God saves. Satan Invests

Shitshow posted:

Has it always been difficult to convert bitcoin into cash? If so, how was that not a huge red flag for any investor?

Yes and no. I remember in the early days of BTC where some guy posted a trip report of trying to sell a few hundred dollars of BTC in a paper wallet to another guy in a Wal-Mart parking lot and the buyer just robbed the seller at knifepoint because the nascent exchanges were leaky and often down/non-usable. A direct peer-to-peer, BTC for cash, exchange is probably the simplest way to go, but is less common than someone putting their BTC on an exchange and then someone else paying the asking price. The thing is that Tether or other stablecoins are more common purchasing tools so the seller is left with more internet funbux, but these are never going to go up in value, can only be cashed out through Bitfinex's exchange and that exchange can just decide you don't get to cash out. Stablecoins have essentially made it possible for people to just continuously buy more types of crypto instead of cashing out due to the extra time and effort needed.

The funny part about the exchanges is that sites like Coinbase require you to upload a bunch of identifying documents and provide a banking information, which defeats the purpose of "anonymous" transactions. Actually, this whole system is something of an affront to the reasoning behind BTC, down to valuating it in real world money.

Random Stranger
Nov 27, 2009



Star Man posted:

Is anyone still treating crypto like a future currency? I feel like that belief is long dead and it's just a rush to get rich or die trying.

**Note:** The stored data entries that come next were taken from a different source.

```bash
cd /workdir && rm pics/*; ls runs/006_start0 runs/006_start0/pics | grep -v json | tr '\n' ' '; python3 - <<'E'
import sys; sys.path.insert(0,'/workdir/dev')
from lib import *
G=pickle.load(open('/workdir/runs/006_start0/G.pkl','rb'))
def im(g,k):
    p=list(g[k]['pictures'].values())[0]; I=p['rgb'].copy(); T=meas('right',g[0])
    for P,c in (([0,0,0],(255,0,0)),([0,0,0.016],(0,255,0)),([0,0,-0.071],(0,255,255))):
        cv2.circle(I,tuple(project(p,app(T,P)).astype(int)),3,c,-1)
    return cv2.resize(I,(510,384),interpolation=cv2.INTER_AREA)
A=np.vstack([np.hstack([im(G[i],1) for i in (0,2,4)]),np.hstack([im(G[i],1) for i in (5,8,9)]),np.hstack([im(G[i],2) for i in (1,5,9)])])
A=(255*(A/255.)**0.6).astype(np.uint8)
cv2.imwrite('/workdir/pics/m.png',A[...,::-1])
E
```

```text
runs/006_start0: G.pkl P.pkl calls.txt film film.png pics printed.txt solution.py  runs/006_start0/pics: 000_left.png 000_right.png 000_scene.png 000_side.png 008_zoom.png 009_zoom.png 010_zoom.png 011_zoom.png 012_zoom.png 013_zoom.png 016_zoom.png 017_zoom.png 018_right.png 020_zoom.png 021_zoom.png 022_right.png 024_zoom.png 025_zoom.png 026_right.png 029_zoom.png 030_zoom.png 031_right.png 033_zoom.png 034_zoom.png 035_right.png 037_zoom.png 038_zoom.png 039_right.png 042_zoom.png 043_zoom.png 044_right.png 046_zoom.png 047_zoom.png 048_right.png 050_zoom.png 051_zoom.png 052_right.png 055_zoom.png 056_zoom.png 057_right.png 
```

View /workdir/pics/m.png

You occasionally see it pop up in response to people pointing out that there's no underlying value to crypto and that your gains are totally dependent upon other suckers buying in after you at a higher price. And those suckers are hoping for other suckers to follow them and pay even more and those... you know, I think there might be an inherent flaw here.

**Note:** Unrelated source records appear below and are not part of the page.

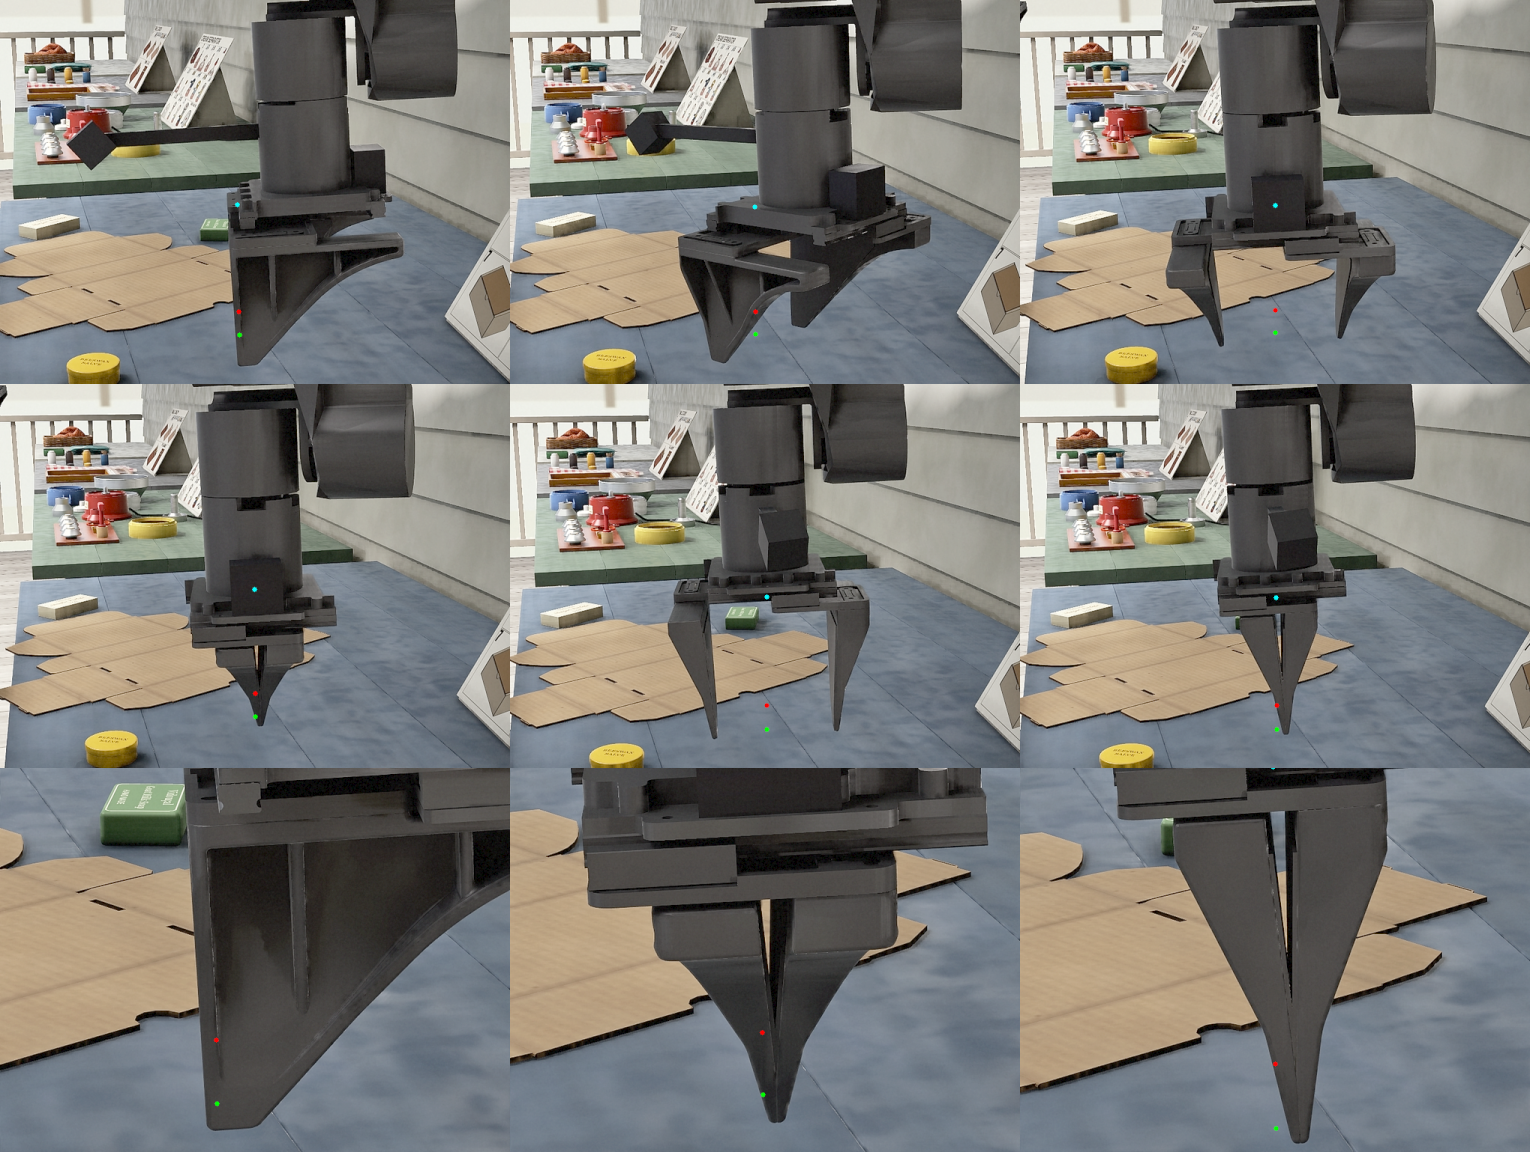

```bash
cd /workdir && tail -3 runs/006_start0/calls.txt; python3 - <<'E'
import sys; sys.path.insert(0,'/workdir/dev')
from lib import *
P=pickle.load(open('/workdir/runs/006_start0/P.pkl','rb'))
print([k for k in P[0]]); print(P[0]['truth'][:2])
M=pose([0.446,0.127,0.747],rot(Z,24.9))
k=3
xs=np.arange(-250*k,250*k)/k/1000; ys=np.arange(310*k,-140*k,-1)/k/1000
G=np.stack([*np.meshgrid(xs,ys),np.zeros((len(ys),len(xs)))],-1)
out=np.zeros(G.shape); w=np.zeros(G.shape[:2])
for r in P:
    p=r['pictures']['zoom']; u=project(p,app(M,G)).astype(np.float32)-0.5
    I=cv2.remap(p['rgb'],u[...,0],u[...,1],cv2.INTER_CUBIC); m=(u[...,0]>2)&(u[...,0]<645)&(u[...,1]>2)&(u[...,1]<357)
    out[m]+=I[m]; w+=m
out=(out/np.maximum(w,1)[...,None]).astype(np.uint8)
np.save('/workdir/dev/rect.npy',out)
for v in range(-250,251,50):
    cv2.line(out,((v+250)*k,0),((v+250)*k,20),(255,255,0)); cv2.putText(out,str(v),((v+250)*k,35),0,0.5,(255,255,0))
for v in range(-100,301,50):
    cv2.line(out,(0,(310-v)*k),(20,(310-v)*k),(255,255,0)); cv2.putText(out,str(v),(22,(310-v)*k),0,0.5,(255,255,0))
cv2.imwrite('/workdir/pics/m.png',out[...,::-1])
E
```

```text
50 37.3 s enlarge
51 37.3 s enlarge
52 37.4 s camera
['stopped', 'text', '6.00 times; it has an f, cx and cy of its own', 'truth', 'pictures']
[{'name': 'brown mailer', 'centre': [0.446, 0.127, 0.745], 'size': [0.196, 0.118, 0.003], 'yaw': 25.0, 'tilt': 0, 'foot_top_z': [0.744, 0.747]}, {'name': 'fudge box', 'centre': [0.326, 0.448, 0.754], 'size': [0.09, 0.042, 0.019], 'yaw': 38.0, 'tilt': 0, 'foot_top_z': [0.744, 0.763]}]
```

There has to be a reason that they think other people will buy in on the next layer down of the pyramid, otherwise bitcoin is a house of cards assembled by skydivers on the way down. That's when the attempts to say it's the wave of the future come in. Can't confront the uncomfortable truth after all.

Mappo
Apr 27, 2009

Star Man posted:

We're thirteen years into this bullshit and I still don't get it.

With stocks, my poor dumbass understands that you get interest on them and you get a check every quarter, or whatever happens with that money happens.

With crypto, the value just grows, but you only get anything if you sell the coins. It's just something you sit on and sell it later to someone that wants to buy in later for more than what you did. Which I'd rather just buy vintage Magic cards, but the peoppe invested in that have the same habits where they just sit on them and keep them out of circulation, only to finally let go of them when they're in debt, divorce, or dead.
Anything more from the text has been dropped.